When PepsiCo’s Indian-born chief financial officer Indra Nooyi was elevated to CEO in 2006, sugar-filled drinks and fast/junk foods were her company’s bread and butter.
But, Nooyi hadn’t just been watching the company’s books. She’d been closely watching the habits of her executives, her staff, consumers and her own family, and noticed early on the trend towards healthier snacks, iced teas, smoothies and sports drinks.
Health-conscious brands gaining market share
Looking back, it seems obvious. But, her ensuing strategy was then such a departure from the norm, it set off one of the corporate world’s most talked-about fights with shareholders, and changed the course of PepsiCo forever.
Nooyi had already convinced the company to split off its fast food chains, spend A$19 million on Quaker Oats (which owned Gatorade), dairy and juice brands; and now pushed to add water, and hummus brands. Nooyi wanted PepsiCo to be seen as the sustainable, responsible, health-conscious corporate citizen.

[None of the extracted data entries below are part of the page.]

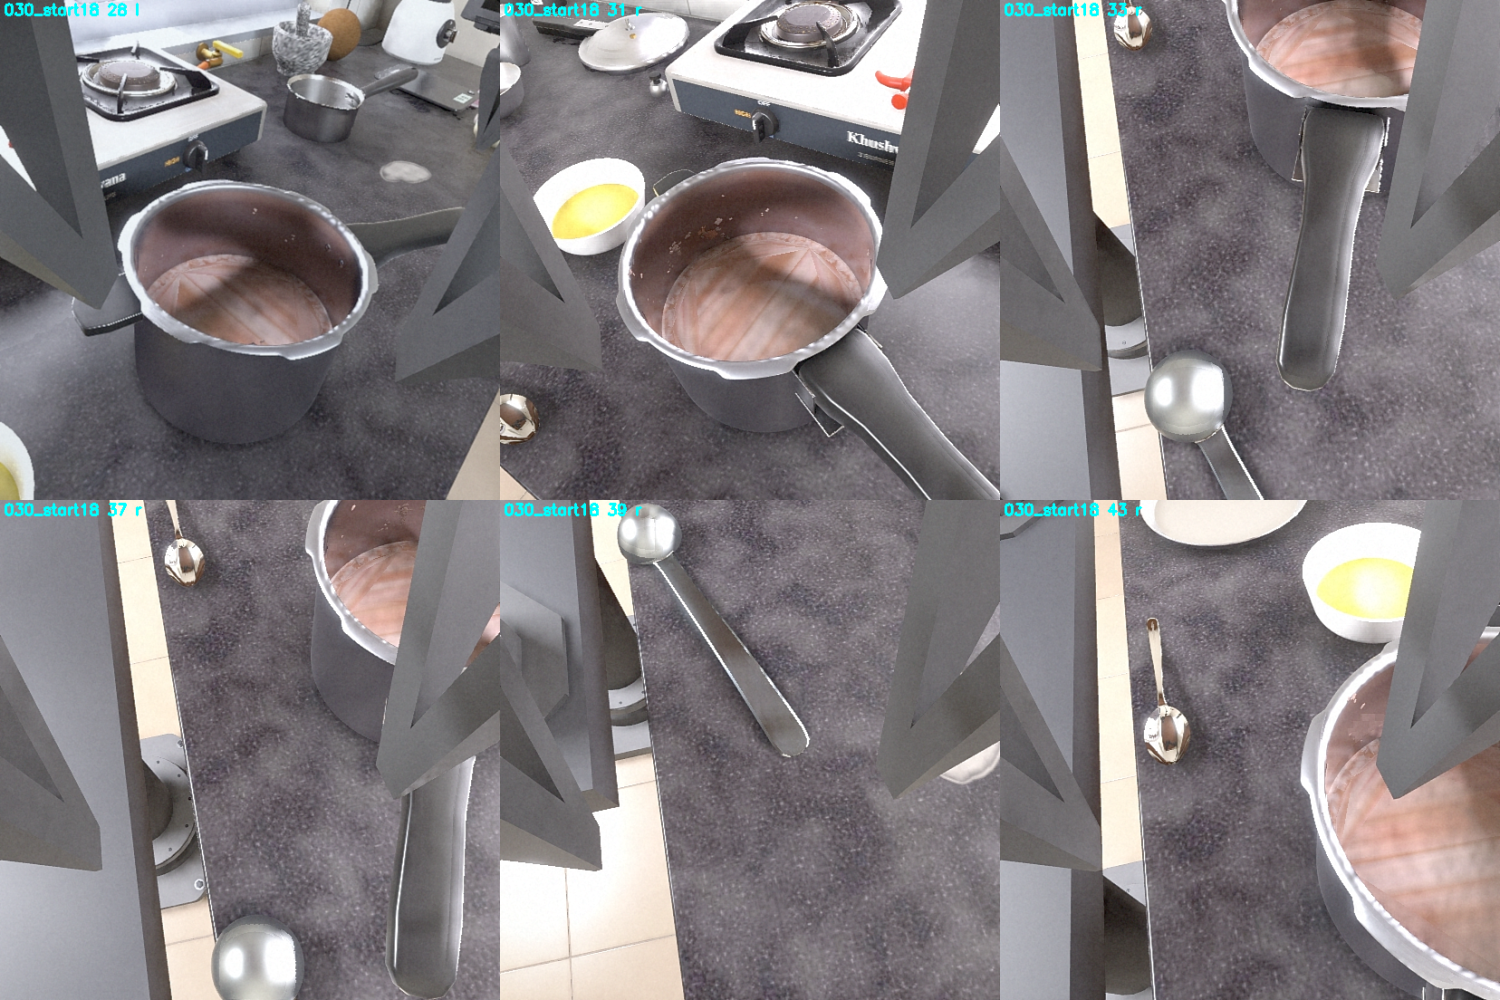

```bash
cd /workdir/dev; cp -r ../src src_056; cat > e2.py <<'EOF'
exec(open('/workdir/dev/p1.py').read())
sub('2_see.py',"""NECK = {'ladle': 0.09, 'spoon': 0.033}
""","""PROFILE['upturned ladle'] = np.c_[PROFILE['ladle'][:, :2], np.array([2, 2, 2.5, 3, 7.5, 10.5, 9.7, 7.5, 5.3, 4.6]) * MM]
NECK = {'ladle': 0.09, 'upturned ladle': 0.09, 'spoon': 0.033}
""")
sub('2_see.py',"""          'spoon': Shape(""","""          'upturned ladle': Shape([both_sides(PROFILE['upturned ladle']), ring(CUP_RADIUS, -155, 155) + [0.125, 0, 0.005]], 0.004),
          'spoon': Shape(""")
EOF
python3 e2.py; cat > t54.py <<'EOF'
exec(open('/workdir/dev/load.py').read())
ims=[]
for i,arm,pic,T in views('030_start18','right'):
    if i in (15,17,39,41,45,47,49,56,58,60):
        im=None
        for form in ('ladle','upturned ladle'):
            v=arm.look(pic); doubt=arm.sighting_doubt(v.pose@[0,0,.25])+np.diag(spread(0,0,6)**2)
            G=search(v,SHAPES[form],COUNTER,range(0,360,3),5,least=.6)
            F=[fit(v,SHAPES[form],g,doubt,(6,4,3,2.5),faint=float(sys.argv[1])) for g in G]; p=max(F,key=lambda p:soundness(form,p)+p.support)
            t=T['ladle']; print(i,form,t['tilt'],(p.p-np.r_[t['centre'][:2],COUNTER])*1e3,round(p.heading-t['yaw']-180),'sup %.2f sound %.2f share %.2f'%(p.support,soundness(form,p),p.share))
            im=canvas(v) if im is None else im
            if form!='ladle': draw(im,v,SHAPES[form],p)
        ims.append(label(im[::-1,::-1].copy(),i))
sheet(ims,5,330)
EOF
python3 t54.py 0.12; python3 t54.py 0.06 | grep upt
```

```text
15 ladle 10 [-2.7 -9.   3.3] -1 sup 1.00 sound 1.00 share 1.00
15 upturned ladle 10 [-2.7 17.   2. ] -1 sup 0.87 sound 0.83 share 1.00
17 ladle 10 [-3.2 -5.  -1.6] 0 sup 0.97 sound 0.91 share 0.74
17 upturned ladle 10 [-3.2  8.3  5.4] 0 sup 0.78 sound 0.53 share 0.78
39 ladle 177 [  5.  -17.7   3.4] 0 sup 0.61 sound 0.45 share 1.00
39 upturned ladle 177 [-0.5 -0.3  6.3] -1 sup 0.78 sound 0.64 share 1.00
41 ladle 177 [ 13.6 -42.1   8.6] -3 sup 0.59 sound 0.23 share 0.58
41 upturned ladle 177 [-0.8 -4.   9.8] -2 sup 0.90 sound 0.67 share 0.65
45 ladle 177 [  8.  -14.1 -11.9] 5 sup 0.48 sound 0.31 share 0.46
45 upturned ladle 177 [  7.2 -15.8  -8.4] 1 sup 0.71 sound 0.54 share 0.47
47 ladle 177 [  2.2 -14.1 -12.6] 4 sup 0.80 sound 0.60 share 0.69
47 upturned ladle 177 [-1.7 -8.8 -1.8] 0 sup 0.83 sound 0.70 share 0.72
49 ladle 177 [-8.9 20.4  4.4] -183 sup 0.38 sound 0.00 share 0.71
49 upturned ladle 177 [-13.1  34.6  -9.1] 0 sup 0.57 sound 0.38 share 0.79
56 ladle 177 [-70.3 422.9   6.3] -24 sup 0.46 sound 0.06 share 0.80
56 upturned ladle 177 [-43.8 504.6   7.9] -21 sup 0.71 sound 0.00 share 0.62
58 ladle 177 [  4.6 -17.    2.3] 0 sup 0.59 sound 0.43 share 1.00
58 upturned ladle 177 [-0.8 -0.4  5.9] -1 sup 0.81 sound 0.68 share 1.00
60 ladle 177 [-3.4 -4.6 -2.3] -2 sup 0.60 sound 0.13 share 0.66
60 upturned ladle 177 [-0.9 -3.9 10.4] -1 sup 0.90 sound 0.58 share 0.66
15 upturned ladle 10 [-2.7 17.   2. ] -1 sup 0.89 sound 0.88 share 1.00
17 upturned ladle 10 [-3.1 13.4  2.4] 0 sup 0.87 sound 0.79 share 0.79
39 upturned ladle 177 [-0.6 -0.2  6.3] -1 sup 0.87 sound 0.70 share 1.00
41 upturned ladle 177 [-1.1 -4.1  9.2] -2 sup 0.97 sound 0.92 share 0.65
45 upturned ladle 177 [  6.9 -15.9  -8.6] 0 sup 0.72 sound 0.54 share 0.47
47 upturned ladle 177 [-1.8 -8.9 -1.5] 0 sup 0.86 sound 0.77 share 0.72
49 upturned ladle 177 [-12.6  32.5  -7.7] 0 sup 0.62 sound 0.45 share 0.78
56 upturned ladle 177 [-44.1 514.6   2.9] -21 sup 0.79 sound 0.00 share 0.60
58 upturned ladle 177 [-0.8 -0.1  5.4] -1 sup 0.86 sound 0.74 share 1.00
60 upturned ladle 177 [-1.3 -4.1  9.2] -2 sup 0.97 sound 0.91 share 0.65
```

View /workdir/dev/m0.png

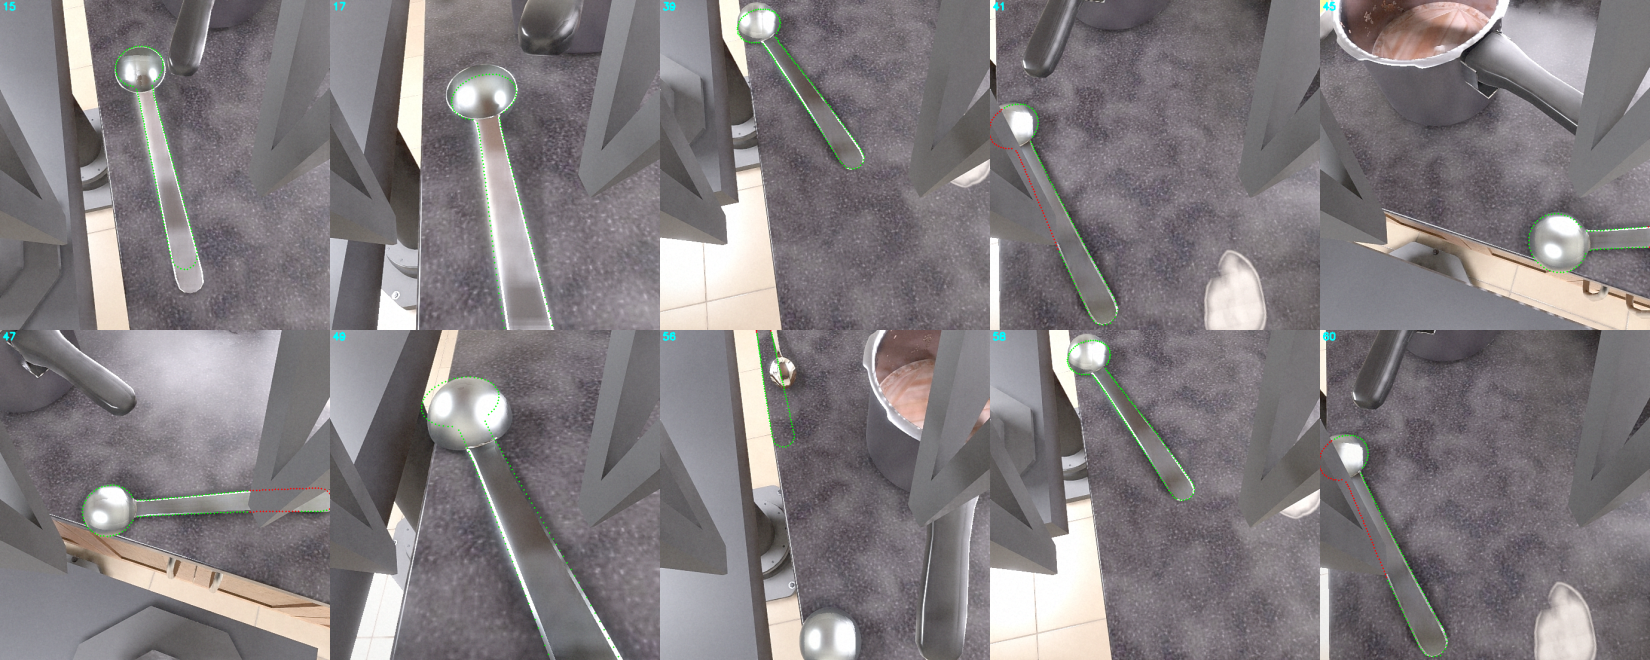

Changing and repositioning a food and beverage giant
But, how do you reposition yourself from being a company that profited from sugary drinks and junk food to being seen to be at all interested in your customers’ good health?
Indra took on board something she said in an interview with Fortune magazine; the best advice she’d ever received was embrace tough assignments.
She treated it like a tough assignment and did her homework, doing what earned her a degree in maths, chemistry and physics.
Strategy advice for Indra Nooyi from Steve Jobs
She read voraciously, and sought out other transformational leaders, including tech titan Steve Jobs, who met with her for two hours on topics including strong leadership, and elevating the importance of design.
The resulting plan? Nooyi restructured the company to create and invest behind three classifications of PepsiCo products; Fun for You (Pepsi, other soft drinks, chips etc); Better for You (diet and low fat versions); Good for You (porridge oats, hummus etc).
Long term strategy threatened short term profits
But, as Fortune magazine pointed out in an article in 2012, healthy products aren’t as profitable as branded soft drink concentrate, and the stock price reflected that. Some investors weren’t happy, one inferring Indra Nooyi was trying to be Mother Theresa.
“If we want to own a company that makes nutritious beverages and snacks, we’ll go and buy (another company’s) stock,” Indra said the investor told her.
Nooyi’s decision made PepsiCo wobble for a time
Jobs had, in their meeting years before, schooled her to show anger when she was truly passionate about a decision, and so Nooyi dug in her heels, with the support of her board; nevertheless investor dissent caused media speculation about her future at PepsiCo.
In 2012, irate investors called for PepsiCo to sell off its snack food business or for Nooyi to step down, or at least announce a likely successor, Fortune magazine reported.
CEO Indra Nooyi’s potential replacement focussed on “five Cs mantra”.
Fortune said she faced an extremely demanding test, “the kind that no CEO enjoys but that most CEOs have to confront.”
Former marketing executive Brian Cornell was one PepsiCo leader tipped to replace her, quoted in the Independent as “having a mantra of focusing on "five Cs" (consumers, customers, competitors, costs, colleagues).”
Nooyi persisted, and increased PepsiCo’s spend on, and quality of, marketing on the high profit “fun for you” lines, and innovated within each category and each product line.
How can we serve the demands of consumers?
Reporting fourth quarter earnings in 2015, Nooyi said the old strategy of grow the core and add more was what they were doing. “We're looking at the demand of consumers and wondering how we can serve that demand,” she told shareholders.
Nooyi held on to her job, and slowly but surely, investor confidence returned, and then soared.
Food and beverage’s business success case study
When Nooyi stepped down in 2018, she’d nearly doubled revenues to $US63.5 billion in revenue, and had increased share price by 78%. As she predicted, PepsiCo now enjoys a feel-good reputation as a global good citizen, enervating those who work for it, and those who invest in it.
After her tumultuous but ultimately successful 24 years at PepsiCo, Indra Nooyi is thoroughly versed on FMCG strategy, execution, marketing, technology, design, HR, finance, global expansion, product innovation, market positioning and branding.
Indra Nooyi, at 62, is one of the most successful women in the world
She literally has been through it all, and is one of the most successful women in the world, earning US$31 million in 2017. She is also PepsiCo’s largest shareholder, with 1.45 million shares in the food and beverage giant.
Amazon board appoints Indra Nooyi
This year, she will probably sleep in past her usual 4 a.m. alarm, but she’s in demand. Amazon has snapped her up for its board, and she’s involved in many more world bodies, from cricket and classical music, to the World Economic Forum.
More agility needed in today’s business world
She told Harvard Business Review in 2015: "Every morning you've got to wake up with a healthy fear that the world is changing, and a conviction that, to win, you have to change faster and be more agile than anyone else."